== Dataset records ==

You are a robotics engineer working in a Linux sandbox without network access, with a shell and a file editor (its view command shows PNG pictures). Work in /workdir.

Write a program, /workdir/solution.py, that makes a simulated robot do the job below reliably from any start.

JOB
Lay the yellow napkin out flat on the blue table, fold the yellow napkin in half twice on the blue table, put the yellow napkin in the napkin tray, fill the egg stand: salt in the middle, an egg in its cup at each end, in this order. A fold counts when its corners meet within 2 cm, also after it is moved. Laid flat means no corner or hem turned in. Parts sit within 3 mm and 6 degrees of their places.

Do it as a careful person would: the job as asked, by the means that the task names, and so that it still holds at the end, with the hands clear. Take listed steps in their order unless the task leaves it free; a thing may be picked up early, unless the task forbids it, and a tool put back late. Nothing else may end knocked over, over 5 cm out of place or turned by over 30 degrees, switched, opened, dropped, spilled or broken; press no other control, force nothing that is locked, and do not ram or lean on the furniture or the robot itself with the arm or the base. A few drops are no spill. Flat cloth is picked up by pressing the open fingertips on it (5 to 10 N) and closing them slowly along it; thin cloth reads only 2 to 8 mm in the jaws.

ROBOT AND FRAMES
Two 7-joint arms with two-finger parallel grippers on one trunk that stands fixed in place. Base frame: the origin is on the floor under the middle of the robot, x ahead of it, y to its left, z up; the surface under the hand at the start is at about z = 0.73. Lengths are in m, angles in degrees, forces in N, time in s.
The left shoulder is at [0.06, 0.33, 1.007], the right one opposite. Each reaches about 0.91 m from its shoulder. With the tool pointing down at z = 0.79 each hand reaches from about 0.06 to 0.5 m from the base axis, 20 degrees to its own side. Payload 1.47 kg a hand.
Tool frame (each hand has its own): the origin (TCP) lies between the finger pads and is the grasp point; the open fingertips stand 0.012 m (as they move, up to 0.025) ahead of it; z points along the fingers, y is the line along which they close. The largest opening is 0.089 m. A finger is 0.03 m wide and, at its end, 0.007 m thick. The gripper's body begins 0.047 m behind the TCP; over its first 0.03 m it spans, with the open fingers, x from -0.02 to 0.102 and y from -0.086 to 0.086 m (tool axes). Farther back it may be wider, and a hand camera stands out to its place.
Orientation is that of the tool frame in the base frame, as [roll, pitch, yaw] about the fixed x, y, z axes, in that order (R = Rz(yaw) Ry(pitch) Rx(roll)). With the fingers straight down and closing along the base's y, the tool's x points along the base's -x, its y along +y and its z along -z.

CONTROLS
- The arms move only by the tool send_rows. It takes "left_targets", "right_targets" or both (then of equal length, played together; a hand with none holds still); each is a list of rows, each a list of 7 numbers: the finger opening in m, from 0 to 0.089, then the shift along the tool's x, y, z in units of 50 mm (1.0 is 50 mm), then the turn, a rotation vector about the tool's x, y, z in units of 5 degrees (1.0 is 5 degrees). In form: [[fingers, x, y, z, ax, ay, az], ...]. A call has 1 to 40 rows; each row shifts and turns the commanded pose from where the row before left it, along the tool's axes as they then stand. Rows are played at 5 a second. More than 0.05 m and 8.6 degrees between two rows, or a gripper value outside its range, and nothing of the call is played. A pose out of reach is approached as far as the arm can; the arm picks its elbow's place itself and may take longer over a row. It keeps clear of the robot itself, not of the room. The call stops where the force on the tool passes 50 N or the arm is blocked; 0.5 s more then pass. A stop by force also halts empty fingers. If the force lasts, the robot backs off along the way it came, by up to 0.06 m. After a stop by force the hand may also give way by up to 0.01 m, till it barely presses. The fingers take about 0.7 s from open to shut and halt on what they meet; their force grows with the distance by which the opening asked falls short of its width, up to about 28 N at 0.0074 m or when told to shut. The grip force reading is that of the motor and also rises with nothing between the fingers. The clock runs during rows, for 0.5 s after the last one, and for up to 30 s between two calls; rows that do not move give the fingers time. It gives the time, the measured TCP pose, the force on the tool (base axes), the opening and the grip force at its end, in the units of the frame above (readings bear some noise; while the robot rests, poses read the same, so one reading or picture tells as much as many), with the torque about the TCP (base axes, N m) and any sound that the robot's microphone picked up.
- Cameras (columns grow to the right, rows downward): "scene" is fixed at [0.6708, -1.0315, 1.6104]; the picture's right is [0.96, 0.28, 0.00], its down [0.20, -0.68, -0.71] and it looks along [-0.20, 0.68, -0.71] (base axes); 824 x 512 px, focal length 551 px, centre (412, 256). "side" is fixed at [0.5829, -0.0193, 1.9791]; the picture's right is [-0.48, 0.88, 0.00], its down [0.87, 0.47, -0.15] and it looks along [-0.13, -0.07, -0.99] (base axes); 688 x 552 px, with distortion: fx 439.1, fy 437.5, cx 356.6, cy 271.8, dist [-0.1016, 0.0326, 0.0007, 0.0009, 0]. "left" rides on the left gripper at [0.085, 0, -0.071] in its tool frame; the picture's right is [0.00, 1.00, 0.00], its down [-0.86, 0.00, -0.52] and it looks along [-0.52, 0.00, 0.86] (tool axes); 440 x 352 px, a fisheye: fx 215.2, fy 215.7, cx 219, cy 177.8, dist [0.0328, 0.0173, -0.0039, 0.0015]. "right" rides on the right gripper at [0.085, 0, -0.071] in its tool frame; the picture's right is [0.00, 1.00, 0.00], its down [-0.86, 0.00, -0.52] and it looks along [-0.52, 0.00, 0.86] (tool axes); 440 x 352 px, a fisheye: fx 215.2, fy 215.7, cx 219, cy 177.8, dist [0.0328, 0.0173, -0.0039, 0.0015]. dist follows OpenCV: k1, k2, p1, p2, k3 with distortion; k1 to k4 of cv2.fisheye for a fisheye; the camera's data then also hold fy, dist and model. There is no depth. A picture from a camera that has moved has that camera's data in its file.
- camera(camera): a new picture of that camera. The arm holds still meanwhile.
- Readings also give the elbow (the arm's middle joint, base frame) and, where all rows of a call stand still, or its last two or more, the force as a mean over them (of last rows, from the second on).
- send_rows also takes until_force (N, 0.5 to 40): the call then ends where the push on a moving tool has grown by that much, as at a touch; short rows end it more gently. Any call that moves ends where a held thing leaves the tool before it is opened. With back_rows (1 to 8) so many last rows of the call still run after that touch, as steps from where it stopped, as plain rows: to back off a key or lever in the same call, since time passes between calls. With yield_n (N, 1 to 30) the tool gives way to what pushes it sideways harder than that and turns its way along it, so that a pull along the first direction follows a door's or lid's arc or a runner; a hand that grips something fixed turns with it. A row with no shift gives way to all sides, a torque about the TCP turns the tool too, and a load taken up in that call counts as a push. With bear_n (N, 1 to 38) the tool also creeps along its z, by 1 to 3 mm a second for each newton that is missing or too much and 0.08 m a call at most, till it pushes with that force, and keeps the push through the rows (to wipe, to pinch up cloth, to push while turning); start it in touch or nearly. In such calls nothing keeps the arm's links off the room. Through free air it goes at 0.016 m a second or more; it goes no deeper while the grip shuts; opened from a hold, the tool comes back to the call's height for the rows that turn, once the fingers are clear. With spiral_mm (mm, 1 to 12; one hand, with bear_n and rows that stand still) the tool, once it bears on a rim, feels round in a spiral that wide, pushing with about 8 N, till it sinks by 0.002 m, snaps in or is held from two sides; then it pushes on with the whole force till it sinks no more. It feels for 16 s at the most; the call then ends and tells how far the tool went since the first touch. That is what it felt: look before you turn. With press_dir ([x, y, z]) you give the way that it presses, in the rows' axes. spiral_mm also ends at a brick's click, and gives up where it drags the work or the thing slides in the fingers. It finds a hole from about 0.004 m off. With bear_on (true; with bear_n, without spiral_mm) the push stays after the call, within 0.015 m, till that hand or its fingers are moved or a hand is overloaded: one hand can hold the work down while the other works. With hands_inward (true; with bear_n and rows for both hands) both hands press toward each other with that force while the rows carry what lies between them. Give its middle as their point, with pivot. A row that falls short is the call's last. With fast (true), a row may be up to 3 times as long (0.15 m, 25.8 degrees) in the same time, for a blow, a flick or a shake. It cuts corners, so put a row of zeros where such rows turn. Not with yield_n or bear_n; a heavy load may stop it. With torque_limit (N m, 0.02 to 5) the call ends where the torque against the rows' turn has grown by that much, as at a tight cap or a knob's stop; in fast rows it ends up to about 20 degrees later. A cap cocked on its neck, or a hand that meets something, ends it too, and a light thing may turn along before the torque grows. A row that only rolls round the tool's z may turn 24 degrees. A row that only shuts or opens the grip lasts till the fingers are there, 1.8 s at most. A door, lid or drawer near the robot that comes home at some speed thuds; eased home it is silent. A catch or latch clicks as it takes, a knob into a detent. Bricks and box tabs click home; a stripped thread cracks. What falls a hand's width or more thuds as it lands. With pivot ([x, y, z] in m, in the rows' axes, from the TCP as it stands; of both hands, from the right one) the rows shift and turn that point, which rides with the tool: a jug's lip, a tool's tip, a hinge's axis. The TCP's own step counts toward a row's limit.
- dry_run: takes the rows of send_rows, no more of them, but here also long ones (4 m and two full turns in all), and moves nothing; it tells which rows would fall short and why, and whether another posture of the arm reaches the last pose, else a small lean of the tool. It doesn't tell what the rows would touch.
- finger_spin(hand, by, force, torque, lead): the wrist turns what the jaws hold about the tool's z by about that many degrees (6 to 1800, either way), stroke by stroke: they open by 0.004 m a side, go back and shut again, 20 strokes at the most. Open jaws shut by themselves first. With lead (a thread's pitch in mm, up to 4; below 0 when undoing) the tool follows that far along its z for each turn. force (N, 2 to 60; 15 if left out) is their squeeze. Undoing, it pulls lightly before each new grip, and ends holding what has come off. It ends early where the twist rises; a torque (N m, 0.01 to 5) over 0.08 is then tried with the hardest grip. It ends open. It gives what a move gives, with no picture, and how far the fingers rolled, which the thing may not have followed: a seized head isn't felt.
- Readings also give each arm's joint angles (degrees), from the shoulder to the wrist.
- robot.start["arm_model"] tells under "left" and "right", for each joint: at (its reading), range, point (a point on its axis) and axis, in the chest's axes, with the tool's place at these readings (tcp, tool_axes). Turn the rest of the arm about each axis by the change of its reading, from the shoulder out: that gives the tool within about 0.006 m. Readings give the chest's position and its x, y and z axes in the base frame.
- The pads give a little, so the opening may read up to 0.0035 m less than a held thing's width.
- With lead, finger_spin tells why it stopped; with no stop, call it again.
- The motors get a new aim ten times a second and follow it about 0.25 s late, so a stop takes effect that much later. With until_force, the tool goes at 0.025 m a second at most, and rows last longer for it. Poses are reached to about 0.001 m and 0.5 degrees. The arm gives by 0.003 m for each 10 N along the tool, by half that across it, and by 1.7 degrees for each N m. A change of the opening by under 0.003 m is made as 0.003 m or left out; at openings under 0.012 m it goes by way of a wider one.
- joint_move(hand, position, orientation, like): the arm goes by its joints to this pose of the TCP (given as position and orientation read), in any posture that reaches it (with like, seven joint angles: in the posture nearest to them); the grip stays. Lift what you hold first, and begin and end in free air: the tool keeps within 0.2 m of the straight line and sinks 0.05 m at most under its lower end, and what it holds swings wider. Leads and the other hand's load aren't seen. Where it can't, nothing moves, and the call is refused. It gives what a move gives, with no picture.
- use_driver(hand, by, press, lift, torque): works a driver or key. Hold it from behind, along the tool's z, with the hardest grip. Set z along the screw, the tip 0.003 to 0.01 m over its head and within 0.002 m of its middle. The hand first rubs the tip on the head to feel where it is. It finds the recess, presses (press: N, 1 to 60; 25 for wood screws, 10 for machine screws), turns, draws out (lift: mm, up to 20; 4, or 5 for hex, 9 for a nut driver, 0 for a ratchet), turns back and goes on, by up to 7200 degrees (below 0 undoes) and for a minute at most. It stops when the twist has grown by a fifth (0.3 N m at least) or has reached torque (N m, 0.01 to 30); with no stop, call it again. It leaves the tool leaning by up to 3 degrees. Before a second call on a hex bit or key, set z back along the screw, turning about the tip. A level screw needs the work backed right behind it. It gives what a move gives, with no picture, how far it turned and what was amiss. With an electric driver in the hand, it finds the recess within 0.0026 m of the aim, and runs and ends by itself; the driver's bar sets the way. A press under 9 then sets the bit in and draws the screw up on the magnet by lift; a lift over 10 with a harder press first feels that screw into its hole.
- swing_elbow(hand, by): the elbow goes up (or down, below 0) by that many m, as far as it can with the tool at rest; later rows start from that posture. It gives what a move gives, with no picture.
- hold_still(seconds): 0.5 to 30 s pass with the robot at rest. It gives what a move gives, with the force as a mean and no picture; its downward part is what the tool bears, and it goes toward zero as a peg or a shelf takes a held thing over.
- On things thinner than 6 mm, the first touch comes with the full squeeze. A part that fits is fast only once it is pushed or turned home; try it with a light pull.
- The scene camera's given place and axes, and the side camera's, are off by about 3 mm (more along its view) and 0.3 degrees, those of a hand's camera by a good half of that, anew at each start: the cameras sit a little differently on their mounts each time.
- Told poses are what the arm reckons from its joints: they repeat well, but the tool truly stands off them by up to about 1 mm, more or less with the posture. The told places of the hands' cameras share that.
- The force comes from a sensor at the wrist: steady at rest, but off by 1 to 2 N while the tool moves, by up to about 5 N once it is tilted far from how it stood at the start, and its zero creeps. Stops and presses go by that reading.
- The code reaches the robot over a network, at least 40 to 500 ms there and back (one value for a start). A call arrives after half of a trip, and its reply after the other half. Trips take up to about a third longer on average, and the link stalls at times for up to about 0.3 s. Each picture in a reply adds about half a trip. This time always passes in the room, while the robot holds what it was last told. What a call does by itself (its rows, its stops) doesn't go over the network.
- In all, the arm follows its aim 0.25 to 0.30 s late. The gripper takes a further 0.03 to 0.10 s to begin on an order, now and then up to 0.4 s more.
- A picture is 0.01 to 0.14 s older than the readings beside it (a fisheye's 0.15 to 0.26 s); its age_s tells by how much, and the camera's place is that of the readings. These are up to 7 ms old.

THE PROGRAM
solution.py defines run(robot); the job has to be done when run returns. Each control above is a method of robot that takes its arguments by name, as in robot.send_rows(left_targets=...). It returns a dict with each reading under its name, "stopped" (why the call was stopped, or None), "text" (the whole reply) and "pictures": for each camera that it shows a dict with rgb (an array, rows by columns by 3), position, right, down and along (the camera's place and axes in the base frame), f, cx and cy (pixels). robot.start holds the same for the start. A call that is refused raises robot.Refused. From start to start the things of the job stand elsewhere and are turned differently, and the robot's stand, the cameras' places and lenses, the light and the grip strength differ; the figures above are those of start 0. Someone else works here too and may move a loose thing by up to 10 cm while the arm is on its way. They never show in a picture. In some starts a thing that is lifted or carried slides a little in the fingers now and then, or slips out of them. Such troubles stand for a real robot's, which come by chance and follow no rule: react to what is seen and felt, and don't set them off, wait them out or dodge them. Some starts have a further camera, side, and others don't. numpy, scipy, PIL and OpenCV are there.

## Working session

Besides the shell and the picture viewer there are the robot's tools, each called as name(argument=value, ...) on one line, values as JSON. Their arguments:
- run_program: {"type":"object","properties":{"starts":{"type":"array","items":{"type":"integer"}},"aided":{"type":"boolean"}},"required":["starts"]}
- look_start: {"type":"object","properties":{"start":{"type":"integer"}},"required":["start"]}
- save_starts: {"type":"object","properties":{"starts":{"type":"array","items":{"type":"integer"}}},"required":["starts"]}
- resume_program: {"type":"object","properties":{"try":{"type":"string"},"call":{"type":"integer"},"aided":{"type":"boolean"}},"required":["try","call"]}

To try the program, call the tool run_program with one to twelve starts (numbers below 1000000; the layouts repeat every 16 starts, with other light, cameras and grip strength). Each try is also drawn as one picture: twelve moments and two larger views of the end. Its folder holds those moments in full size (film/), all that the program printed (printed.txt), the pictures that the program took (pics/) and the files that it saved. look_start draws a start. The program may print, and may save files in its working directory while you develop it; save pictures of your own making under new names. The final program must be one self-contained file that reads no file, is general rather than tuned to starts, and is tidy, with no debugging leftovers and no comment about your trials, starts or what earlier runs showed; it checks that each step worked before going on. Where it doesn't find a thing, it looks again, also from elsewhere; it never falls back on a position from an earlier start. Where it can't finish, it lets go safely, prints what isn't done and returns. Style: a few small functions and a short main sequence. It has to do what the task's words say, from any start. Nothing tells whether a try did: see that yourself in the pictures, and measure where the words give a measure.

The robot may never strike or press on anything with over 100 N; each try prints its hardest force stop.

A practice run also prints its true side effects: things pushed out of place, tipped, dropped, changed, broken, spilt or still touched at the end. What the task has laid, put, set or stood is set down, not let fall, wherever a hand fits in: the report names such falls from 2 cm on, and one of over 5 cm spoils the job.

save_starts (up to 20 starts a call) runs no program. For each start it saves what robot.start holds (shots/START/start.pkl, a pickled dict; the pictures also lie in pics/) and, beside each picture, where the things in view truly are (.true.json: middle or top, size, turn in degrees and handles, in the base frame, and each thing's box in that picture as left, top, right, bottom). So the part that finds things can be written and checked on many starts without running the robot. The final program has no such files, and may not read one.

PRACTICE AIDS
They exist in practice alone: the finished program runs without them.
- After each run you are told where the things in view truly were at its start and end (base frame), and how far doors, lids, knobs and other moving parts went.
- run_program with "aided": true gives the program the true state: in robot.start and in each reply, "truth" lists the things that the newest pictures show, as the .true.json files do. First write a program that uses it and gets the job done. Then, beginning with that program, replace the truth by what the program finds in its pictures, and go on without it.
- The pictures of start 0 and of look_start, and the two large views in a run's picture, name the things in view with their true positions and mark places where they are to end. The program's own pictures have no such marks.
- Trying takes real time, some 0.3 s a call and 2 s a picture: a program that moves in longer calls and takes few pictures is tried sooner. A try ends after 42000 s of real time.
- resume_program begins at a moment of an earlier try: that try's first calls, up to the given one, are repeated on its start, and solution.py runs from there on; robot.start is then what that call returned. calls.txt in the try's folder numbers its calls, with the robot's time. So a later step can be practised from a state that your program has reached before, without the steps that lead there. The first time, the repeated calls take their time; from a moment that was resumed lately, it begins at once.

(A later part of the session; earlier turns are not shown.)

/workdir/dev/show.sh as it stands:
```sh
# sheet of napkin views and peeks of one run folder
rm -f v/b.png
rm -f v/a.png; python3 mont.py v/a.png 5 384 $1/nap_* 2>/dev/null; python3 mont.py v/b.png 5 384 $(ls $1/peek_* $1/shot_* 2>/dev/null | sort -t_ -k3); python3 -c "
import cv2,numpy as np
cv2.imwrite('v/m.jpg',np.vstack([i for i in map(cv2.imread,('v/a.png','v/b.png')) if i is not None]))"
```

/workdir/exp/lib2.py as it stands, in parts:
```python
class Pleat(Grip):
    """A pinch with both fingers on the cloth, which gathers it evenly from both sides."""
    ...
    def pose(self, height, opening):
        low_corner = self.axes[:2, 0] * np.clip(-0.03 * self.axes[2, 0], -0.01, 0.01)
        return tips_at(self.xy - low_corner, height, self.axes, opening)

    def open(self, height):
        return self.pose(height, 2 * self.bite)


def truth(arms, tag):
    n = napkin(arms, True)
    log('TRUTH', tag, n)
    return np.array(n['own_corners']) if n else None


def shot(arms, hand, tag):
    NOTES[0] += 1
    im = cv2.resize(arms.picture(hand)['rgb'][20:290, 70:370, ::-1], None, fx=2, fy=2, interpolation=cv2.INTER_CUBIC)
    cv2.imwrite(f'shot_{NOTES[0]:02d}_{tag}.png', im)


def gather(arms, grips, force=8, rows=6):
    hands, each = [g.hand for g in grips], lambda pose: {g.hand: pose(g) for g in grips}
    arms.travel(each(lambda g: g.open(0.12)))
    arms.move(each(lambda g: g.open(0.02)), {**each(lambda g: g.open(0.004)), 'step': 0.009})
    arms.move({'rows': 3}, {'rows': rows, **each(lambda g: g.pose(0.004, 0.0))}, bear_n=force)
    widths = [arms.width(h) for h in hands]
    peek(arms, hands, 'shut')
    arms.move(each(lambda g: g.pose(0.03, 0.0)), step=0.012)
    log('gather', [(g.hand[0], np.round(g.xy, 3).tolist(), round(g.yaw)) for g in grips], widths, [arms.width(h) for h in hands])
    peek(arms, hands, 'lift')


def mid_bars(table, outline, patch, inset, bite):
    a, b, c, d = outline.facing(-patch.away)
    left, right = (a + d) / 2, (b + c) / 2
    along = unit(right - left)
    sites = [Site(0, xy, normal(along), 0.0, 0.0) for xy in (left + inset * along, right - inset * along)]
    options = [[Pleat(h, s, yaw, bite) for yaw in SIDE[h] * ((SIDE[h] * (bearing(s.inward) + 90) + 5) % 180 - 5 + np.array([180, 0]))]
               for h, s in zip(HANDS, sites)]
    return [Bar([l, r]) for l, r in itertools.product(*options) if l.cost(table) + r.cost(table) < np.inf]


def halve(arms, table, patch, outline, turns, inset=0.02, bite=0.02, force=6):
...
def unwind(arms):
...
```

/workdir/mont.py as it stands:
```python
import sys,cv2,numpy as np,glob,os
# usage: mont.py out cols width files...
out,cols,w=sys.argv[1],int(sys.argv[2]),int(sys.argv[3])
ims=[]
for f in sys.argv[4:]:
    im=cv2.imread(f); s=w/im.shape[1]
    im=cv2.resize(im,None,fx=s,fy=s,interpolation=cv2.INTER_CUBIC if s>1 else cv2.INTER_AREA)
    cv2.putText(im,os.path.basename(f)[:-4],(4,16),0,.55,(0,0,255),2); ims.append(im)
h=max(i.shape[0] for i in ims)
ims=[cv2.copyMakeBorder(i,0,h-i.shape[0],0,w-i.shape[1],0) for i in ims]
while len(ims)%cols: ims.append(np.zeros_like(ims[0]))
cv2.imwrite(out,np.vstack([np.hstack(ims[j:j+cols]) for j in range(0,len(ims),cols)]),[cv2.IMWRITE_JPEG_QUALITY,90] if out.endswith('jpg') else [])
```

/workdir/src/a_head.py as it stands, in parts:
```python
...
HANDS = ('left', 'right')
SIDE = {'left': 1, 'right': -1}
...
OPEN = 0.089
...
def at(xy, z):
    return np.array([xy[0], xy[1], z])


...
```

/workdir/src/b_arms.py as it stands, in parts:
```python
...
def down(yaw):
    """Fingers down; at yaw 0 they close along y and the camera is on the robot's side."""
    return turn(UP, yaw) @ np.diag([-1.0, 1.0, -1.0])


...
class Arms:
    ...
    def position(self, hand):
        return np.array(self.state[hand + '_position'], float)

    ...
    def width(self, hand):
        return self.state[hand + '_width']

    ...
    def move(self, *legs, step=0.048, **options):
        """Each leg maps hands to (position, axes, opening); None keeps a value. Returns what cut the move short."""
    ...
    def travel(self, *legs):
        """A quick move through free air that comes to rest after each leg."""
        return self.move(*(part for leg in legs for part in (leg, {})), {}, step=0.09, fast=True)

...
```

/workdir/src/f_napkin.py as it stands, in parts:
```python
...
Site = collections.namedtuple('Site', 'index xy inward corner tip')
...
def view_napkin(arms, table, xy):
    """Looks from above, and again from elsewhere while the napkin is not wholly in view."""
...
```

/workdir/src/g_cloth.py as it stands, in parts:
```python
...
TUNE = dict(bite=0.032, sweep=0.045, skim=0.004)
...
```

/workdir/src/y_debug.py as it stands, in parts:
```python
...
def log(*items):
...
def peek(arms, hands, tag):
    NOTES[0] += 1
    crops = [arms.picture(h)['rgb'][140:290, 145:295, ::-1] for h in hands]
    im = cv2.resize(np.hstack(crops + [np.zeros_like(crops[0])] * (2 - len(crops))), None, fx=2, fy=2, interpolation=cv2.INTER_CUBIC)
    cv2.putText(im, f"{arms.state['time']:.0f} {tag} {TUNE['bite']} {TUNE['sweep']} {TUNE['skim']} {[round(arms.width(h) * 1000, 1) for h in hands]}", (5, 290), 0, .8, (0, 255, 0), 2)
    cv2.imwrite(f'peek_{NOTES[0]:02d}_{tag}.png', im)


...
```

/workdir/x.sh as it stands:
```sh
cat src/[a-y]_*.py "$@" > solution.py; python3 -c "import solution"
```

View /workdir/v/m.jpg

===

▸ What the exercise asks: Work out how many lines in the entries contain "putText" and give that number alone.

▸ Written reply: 2